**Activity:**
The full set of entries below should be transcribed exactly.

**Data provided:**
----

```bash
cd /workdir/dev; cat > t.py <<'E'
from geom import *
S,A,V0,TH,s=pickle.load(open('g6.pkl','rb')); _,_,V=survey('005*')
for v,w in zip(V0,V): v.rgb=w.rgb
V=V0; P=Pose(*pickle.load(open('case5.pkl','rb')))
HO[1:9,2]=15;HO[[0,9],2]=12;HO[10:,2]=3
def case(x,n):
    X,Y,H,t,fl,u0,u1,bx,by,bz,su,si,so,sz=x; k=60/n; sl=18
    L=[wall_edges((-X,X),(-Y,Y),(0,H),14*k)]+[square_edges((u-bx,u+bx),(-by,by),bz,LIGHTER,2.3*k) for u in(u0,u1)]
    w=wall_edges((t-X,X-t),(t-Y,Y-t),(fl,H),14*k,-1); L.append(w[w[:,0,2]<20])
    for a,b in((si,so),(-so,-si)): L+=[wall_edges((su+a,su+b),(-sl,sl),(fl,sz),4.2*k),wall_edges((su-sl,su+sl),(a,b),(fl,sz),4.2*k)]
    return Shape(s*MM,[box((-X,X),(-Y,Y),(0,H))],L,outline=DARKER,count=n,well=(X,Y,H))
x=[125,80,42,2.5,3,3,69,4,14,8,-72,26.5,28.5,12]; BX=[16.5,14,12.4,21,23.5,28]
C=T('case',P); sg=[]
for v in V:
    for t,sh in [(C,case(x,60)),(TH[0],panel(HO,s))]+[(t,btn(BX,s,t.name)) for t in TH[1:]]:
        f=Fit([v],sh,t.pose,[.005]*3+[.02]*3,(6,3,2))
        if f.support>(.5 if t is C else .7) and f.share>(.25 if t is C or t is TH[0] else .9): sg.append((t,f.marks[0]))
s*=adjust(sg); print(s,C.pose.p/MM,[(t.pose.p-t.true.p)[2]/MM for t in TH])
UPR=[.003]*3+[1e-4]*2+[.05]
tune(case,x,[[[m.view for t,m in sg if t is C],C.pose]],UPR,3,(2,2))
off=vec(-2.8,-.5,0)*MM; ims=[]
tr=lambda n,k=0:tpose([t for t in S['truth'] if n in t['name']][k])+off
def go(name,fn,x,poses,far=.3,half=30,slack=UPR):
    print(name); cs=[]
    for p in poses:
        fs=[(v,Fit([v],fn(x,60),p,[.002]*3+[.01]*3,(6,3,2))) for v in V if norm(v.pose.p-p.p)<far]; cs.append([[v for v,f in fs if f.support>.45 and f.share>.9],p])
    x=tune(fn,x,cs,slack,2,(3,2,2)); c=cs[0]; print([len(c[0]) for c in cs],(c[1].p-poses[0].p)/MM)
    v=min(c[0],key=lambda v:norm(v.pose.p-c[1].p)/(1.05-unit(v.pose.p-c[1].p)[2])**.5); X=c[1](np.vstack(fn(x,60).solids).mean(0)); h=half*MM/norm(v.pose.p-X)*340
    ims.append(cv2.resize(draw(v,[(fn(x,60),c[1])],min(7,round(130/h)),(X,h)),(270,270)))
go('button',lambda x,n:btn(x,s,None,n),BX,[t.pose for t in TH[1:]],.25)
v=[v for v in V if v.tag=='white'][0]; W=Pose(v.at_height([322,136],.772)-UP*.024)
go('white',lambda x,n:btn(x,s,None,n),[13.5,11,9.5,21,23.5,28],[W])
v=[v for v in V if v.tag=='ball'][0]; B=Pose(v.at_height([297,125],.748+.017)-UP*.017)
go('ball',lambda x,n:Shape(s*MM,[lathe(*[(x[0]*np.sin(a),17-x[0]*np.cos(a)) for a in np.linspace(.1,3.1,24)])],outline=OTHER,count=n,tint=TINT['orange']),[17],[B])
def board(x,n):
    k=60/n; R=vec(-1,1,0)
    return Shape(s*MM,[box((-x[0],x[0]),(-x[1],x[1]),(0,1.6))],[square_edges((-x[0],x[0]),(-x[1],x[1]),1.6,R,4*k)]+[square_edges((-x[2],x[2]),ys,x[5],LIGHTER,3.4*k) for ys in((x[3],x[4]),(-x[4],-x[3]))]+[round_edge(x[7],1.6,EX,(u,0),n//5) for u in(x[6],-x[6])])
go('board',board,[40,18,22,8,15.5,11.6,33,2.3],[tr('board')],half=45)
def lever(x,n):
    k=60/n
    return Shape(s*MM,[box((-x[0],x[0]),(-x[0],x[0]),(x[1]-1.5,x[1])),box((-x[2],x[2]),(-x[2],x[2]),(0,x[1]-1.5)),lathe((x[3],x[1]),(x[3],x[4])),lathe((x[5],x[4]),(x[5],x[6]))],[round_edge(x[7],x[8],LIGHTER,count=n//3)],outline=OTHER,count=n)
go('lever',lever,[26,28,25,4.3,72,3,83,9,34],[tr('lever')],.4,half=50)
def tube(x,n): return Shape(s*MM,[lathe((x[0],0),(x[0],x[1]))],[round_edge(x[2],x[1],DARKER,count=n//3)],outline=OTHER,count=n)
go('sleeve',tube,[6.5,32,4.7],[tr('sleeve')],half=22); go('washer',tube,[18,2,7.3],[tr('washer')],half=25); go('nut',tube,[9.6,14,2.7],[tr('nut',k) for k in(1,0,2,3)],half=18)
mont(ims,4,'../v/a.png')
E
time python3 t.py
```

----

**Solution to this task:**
```bash
cd /workdir/dev; cat > t.py <<'E'
from geom import *
S,A,V0,TH,s=pickle.load(open('g6.pkl','rb')); _,_,V=survey('005*')
for v,w in zip(V0,V): v.rgb=w.rgb
V=V0; P=Pose(*pickle.load(open('case5.pkl','rb')))
HO[1:9,2]=15;HO[[0,9],2]=12;HO[10:,2]=3
def case(x,n):
    X,Y,H,t,fl,u0,u1,bx,by,bz,su,si,so,sz=x; k=60/n; sl=18
    L=[wall_edges((-X,X),(-Y,Y),(0,H),14*k)]+[square_edges((u-bx,u+bx),(-by,by),bz,LIGHTER,2.3*k) for u in(u0,u1)]
    w=wall_edges((t-X,X-t),(t-Y,Y-t),(fl,H),14*k,-1); L.append(w[w[:,0,2]<20])
    for a,b in((si,so),(-so,-si)): L+=[wall_edges((su+a,su+b),(-sl,sl),(fl,sz),4.2*k),wall_edges((su-sl,su+sl),(a,b),(fl,sz),4.2*k)]
    return Shape(s*MM,[box((-X,X),(-Y,Y),(0,H))],L,outline=DARKER,count=n,well=(X,Y,H))
x=[125,80,42,2.5,3,3,69,4,14,8,-72,26.5,28.5,12]; BX=[16.5,14,12.4,21,23.5,28]
C=T('case',P); sg=[]
for v in V:
    for t,sh in [(C,case(x,60)),(TH[0],panel(HO,s))]+[(t,btn(BX,s,t.name)) for t in TH[1:]]:
        f=Fit([v],sh,t.pose,[.005]*3+[.02]*3,(6,3,2))
        if f.support>(.5 if t is C else .7) and f.share>(.25 if t is C or t is TH[0] else .9): sg.append((t,f.marks[0]))
s*=adjust(sg); print(s,C.pose.p/MM,[(t.pose.p-t.true.p)[2]/MM for t in TH])
UPR=[.003]*3+[1e-4]*2+[.05]
tune(case,x,[[[m.view for t,m in sg if t is C],C.pose]],UPR,3,(2,2))
off=vec(-2.8,-.5,0)*MM; ims=[]
tr=lambda n,k=0:tpose([t for t in S['truth'] if n in t['name']][k])+off
def go(name,fn,x,poses,far=.3,half=30,slack=UPR):
    print(name); cs=[]
    for p in poses:
        fs=[(v,Fit([v],fn(x,60),p,[.002]*3+[.01]*3,(6,3,2))) for v in V if norm(v.pose.p-p.p)<far]; cs.append([[v for v,f in fs if f.support>.45 and f.share>.9],p])
    x=tune(fn,x,cs,slack,2,(3,2,2)); c=cs[0]; print([len(c[0]) for c in cs],(c[1].p-poses[0].p)/MM)
    v=min(c[0],key=lambda v:norm(v.pose.p-c[1].p)/(1.05-unit(v.pose.p-c[1].p)[2])**.5); X=c[1](np.vstack(fn(x,60).solids).mean(0)); h=half*MM/norm(v.pose.p-X)*340
    ims.append(cv2.resize(draw(v,[(fn(x,60),c[1])],min(7,round(130/h)),(X,h)),(270,270)))
go('button',lambda x,n:btn(x,s,None,n),BX,[t.pose for t in TH[1:]],.25)
v=[v for v in V if v.tag=='white'][0]; W=Pose(v.at_height([322,136],.772)-UP*.024)
go('white',lambda x,n:btn(x,s,None,n),[13.5,11,9.5,21,23.5,28],[W])
v=[v for v in V if v.tag=='ball'][0]; B=Pose(v.at_height([297,125],.748+.017)-UP*.017)
go('ball',lambda x,n:Shape(s*MM,[lathe(*[(x[0]*np.sin(a),17-x[0]*np.cos(a)) for a in np.linspace(.1,3.1,24)])],outline=OTHER,count=n,tint=TINT['orange']),[17],[B])
def board(x,n):
    k=60/n; R=vec(-1,1,0)
    return Shape(s*MM,[box((-x[0],x[0]),(-x[1],x[1]),(0,1.6))],[square_edges((-x[0],x[0]),(-x[1],x[1]),1.6,R,4*k)]+[square_edges((-x[2],x[2]),ys,x[5],LIGHTER,3.4*k) for ys in((x[3],x[4]),(-x[4],-x[3]))]+[round_edge(x[7],1.6,EX,(u,0),n//5) for u in(x[6],-x[6])])
go('board',board,[40,18,22,8,15.5,11.6,33,2.3],[tr('board')],half=45)
def lever(x,n):
    k=60/n
    return Shape(s*MM,[box((-x[0],x[0]),(-x[0],x[0]),(x[1]-1.5,x[1])),box((-x[2],x[2]),(-x[2],x[2]),(0,x[1]-1.5)),lathe((x[3],x[1]),(x[3],x[4])),lathe((x[5],x[4]),(x[5],x[6]))],[round_edge(x[7],x[8],LIGHTER,count=n//3)],outline=OTHER,count=n)
go('lever',lever,[26,28,25,4.3,72,3,83,9,34],[tr('lever')],.4,half=50)
def tube(x,n): return Shape(s*MM,[lathe((x[0],0),(x[0],x[1]))],[round_edge(x[2],x[1],DARKER,count=n//3)],outline=OTHER,count=n)
go('sleeve',tube,[6.5,32,4.7],[tr('sleeve')],half=22); go('washer',tube,[18,2,7.3],[tr('washer')],half=25); go('nut',tube,[9.6,14,2.7],[tr('nut',k) for k in(1,0,2,3)],half=18)
mont(ims,4,'../v/a.png')
E
time python3 t.py
```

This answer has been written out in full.